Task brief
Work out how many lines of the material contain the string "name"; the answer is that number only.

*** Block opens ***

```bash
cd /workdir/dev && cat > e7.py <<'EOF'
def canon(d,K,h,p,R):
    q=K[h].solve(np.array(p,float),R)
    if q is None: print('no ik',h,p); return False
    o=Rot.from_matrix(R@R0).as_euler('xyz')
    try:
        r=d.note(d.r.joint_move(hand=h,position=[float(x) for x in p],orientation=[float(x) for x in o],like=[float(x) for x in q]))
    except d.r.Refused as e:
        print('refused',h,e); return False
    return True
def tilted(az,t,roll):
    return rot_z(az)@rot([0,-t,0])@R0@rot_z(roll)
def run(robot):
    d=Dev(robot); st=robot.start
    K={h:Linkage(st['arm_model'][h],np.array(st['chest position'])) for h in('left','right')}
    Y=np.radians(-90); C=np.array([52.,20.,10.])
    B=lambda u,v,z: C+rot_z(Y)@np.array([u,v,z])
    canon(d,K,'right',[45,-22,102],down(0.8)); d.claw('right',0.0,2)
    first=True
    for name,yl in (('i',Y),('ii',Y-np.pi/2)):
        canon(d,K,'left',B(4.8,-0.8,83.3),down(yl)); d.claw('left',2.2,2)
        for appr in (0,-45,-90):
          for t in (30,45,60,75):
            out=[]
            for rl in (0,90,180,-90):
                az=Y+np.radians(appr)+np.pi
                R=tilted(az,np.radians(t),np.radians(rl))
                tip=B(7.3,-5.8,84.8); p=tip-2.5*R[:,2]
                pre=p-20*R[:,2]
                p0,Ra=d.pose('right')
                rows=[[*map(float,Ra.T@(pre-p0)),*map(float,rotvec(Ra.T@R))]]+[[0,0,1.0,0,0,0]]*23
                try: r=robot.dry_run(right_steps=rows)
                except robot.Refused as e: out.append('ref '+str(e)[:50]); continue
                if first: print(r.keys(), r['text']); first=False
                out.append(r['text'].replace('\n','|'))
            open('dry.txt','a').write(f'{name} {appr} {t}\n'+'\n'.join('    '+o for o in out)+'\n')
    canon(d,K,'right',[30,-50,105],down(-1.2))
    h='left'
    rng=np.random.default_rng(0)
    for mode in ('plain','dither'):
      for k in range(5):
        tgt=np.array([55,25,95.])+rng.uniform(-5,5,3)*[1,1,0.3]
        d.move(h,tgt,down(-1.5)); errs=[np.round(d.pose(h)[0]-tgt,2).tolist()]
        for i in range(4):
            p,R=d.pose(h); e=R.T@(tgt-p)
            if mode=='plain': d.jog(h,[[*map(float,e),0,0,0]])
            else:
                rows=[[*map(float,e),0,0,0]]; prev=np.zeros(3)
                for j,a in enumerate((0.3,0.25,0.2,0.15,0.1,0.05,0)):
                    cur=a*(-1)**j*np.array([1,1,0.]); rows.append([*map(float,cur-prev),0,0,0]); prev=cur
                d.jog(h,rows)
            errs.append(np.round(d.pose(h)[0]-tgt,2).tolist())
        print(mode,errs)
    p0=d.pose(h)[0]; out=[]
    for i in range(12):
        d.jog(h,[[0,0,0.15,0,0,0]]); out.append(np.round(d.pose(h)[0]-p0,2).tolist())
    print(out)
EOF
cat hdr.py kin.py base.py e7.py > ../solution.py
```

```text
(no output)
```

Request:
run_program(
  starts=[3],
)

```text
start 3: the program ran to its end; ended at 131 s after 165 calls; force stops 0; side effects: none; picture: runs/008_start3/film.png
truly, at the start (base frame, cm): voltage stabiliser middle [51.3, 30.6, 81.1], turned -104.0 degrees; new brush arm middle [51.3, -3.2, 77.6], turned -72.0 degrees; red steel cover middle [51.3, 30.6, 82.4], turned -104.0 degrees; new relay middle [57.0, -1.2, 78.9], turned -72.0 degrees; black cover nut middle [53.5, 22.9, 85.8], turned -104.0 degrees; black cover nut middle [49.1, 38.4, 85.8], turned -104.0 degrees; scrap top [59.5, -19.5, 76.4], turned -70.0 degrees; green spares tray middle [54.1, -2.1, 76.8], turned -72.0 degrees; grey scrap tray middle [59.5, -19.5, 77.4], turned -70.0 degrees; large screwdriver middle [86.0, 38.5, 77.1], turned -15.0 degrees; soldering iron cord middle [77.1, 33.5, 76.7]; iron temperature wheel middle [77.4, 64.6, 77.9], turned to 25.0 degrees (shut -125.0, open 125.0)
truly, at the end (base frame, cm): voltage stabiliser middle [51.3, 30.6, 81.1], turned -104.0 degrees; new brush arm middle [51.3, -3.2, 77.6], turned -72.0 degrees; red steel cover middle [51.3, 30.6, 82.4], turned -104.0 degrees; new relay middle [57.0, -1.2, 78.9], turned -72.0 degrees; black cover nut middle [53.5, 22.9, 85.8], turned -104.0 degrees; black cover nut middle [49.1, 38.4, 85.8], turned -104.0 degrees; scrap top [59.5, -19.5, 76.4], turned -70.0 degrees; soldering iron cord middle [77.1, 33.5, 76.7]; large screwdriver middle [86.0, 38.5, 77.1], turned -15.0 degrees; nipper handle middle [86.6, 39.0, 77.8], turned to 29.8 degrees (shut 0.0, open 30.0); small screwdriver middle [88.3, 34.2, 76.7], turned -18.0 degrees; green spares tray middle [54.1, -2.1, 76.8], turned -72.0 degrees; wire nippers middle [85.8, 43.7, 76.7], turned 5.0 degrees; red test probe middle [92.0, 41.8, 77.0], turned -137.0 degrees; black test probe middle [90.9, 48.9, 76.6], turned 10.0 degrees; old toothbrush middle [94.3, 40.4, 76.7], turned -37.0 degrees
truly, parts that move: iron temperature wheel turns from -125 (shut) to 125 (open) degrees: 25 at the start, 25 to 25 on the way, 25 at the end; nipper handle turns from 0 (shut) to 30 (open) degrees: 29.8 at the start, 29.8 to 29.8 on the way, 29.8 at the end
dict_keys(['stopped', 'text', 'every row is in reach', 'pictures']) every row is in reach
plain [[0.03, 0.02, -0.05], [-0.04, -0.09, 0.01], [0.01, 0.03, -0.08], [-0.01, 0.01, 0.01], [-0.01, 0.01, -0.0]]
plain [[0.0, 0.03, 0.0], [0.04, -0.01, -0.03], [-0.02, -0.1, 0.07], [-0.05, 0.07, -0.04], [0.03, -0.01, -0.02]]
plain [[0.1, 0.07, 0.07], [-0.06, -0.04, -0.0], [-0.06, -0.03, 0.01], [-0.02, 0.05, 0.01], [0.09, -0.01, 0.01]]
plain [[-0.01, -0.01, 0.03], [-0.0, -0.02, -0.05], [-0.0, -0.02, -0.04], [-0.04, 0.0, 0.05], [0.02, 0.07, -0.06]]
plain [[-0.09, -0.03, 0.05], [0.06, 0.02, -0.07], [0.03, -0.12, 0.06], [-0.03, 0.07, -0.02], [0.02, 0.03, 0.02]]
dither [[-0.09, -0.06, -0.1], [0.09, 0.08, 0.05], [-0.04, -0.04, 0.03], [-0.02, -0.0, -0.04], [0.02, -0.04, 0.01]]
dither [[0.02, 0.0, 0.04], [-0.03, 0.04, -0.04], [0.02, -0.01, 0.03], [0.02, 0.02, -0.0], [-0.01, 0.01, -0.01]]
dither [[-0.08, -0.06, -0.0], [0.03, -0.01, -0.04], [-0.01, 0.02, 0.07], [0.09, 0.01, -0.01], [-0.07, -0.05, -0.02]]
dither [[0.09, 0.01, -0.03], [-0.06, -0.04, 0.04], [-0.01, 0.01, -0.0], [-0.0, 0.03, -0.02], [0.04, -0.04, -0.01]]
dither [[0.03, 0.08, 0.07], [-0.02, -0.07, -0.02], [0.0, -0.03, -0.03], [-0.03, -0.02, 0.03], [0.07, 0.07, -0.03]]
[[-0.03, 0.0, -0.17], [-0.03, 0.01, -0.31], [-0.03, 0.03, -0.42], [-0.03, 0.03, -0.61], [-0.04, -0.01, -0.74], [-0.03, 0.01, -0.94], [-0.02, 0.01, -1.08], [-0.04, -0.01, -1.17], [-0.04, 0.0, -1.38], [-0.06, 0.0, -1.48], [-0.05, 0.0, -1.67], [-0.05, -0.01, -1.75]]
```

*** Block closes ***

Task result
2